Recrutado pelos EUA na Segunda Guerra, oncologista brasileiro fez história no combate ao câncer de mama
Aventuras Na História
Durante a Segunda Guerra Mundial, enquanto os americanos estavam em batalha na Europa, lutando contra as tropas de Hitler e dos países do Eixo, médicos de diversas partes do planeta eram levados para os Estados Unidos do então presidente Franklin Roosevelt para suprir a falta dos residentes que apoiavam os militares nos campos de batalha.
Entre esses médicos estrangeiros, um brasileiro foi recrutado, Fernando Campello Gentil (1920 -1980). Em 1942, Gentil foi para Nova York para trabalhar no Memorial Sloan-Kettering Cancer Center, e chegou a ser assistente do doutor George T. Pack, na época uma das maiores autoridades em cirurgia oncológica e pioneiro no uso da quimioterapia como meio de combate ao câncer.
Quando o conflito chegou ao fim, no entanto, os médicos americanos regressaram ao país, prontos para retomar seus postos. Os serviços dos estrangeiros não eram mais necessários e todos os médicos seriam dispensados. Contudo, como uma espécie de homenagem, decidiram escolher um dos residentes estrangeiros para que permanecesse trabalhando no hospital em Nova York.
O escolhido foi o brasileiro, que se tornou o primeiro médico do país a se especializar em oncologia. Esse tempo trabalhando e pesquisando no Memorial Hospital foi essencial para que, ao voltar para o país natal, trouxesse na bagagem, além do conhecimento adquirido, novas técnicas de cirurgias feitas no primeiro mundo para um país em desenvolvimento.

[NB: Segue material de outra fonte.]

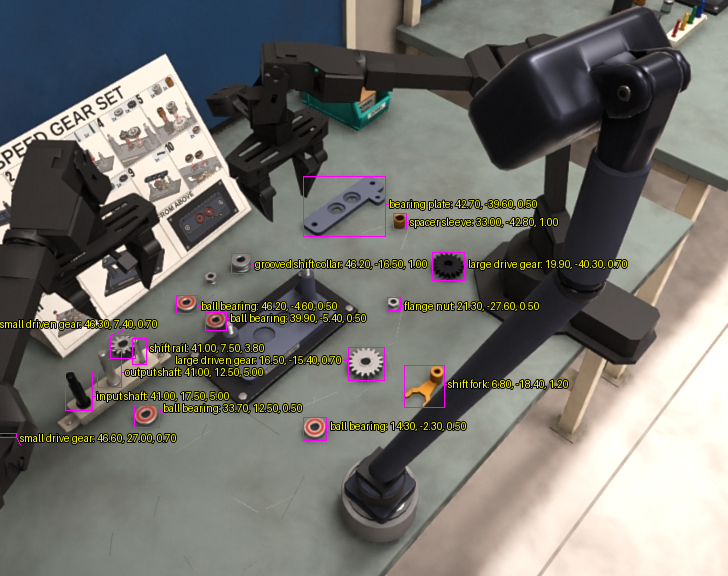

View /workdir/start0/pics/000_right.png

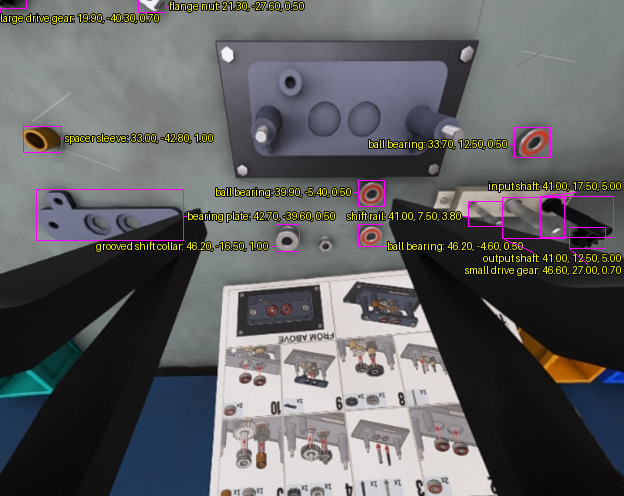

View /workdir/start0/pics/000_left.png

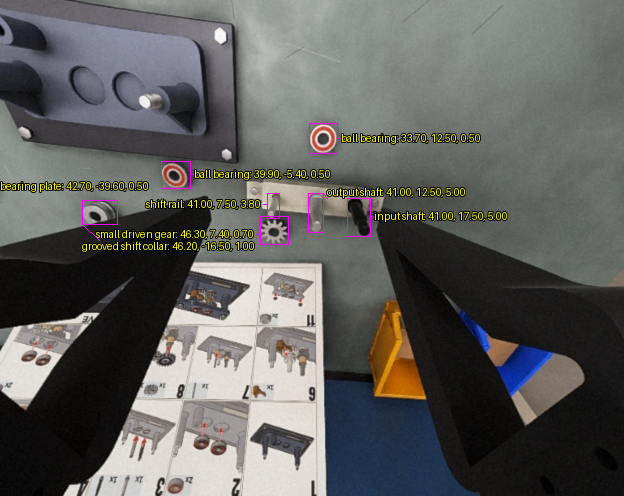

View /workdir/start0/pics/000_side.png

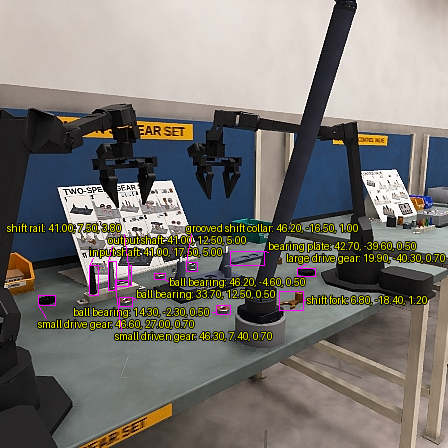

Gentil, que encontrou nos Estados Unidos um novo caminho para sua vida profissional e pessoal – ele se casaria com a americana Ellen Bunker –, revolucionou o tratamento do câncer de mama e foi protagonista na História do tratamento oncológico no Brasil e no mundo.
A biografia
Fernando Gentil nasceu em Fortaleza, Ceará, em 1920, numa família de nove irmãos. Seu pai era um dos donos do Banco Frota & Gentil. Aos 16 anos, foi para o Rio de Janeiro
cursar medicina na Universidade do Brasil, atual Universidade Federal do Rio de Janeiro. Formou-se médico aos 21 anos.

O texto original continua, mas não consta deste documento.